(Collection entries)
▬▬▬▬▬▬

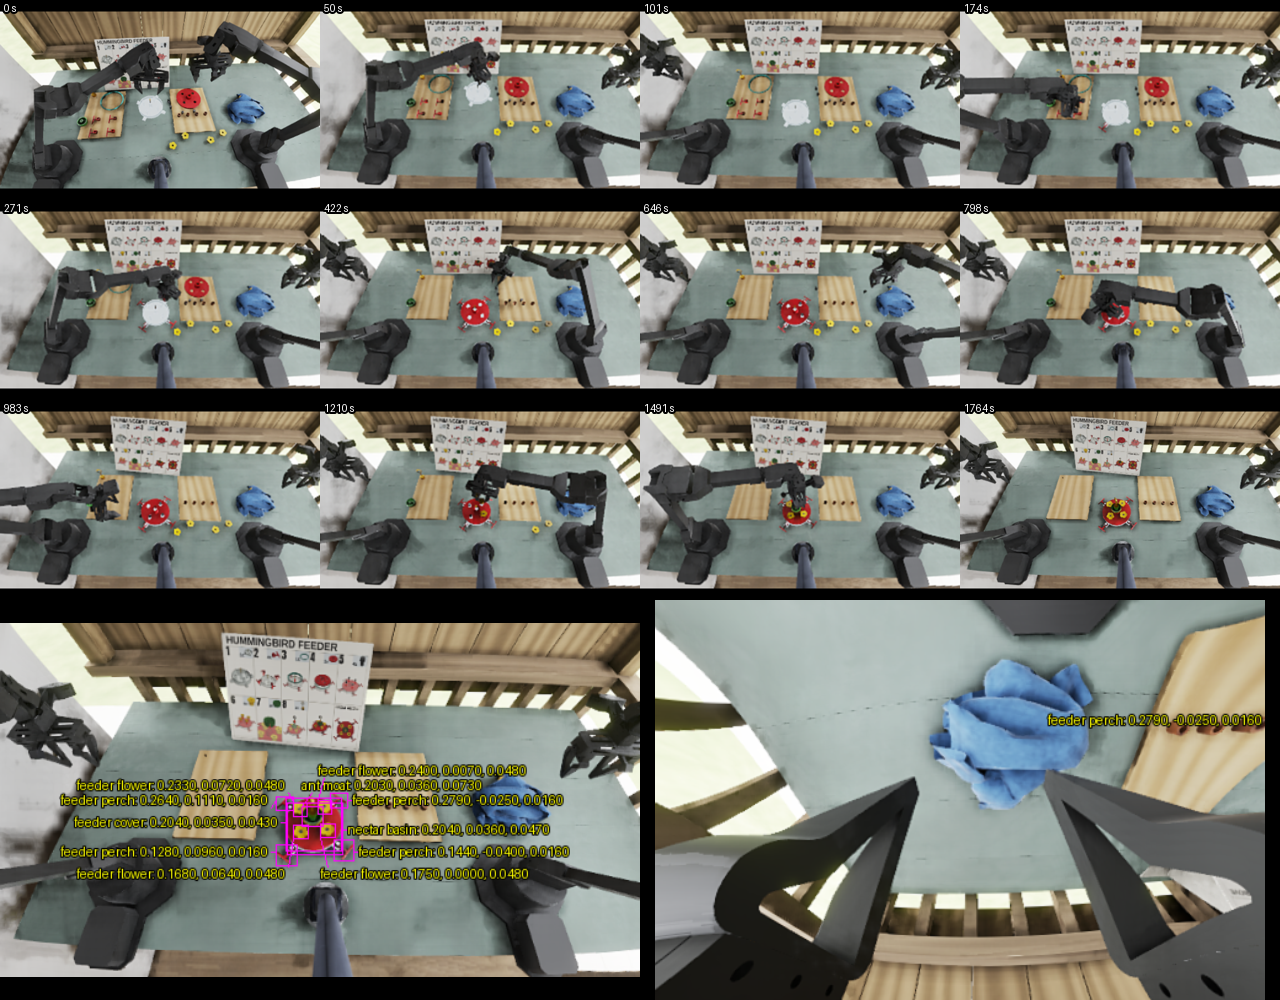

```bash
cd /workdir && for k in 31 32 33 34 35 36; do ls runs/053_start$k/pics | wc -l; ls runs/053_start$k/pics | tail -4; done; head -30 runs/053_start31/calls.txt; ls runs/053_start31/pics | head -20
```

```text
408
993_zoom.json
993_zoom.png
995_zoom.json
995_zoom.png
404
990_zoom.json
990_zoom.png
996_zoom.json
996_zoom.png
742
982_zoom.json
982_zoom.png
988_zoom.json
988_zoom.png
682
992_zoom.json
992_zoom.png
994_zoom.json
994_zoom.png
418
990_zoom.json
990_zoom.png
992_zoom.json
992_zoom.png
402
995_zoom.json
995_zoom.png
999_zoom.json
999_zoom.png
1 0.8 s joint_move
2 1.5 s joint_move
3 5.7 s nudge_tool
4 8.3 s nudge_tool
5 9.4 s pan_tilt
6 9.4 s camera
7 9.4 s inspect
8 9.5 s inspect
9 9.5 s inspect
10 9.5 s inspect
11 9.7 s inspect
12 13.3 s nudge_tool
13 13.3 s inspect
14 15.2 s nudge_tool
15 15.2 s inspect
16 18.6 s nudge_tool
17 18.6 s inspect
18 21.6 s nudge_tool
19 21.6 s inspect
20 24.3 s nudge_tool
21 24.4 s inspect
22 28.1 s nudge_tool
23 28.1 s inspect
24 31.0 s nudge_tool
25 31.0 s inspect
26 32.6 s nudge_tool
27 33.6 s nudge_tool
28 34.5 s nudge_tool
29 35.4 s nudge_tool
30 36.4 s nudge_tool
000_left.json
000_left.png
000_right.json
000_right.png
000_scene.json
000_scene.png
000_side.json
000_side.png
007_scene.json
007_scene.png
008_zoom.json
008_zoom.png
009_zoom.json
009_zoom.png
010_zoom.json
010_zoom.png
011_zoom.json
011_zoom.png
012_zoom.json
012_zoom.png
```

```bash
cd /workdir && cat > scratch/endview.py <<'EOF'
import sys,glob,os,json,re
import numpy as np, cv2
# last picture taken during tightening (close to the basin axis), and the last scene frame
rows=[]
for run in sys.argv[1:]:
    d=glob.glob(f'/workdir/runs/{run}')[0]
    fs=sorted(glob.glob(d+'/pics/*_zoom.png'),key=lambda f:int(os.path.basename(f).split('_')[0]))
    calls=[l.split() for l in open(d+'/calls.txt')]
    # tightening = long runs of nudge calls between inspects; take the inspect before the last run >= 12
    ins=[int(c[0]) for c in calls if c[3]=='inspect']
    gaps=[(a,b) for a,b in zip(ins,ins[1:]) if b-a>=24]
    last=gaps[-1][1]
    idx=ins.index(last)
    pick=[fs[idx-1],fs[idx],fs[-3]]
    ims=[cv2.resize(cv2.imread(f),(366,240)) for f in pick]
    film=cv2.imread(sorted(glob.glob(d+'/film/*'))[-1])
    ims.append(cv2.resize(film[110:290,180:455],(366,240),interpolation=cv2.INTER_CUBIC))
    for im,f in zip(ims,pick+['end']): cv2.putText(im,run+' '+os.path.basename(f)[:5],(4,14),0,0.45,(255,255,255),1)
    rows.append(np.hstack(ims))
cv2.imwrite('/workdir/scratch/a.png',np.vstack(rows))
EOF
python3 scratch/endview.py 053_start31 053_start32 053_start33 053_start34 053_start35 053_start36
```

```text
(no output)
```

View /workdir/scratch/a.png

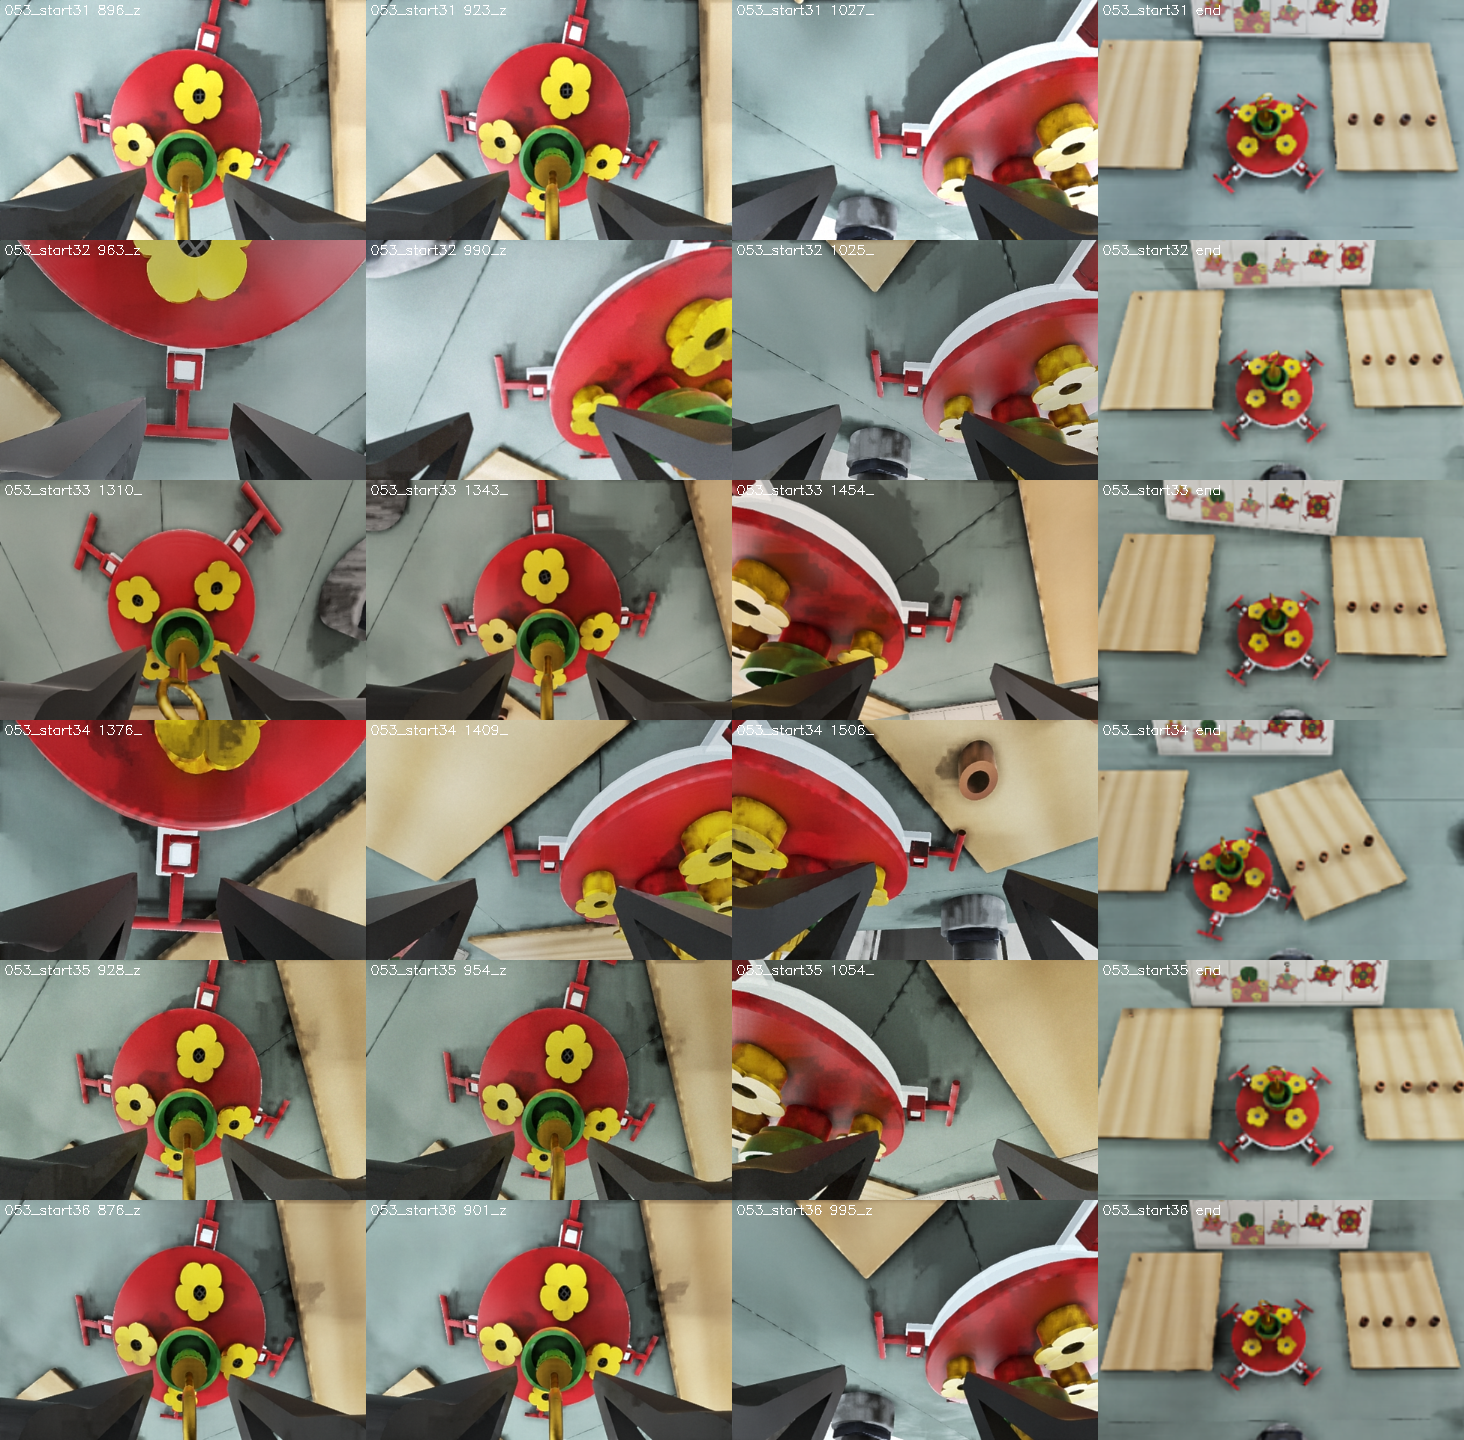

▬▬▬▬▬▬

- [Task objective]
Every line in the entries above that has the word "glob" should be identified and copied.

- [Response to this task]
import sys,glob,os,json,re
    d=glob.glob(f'/workdir/runs/{run}')[0]
    fs=sorted(glob.glob(d+'/pics/*_zoom.png'),key=lambda f:int(os.path.basename(f).split('_')[0]))
    film=cv2.imread(sorted(glob.glob(d+'/film/*'))[-1])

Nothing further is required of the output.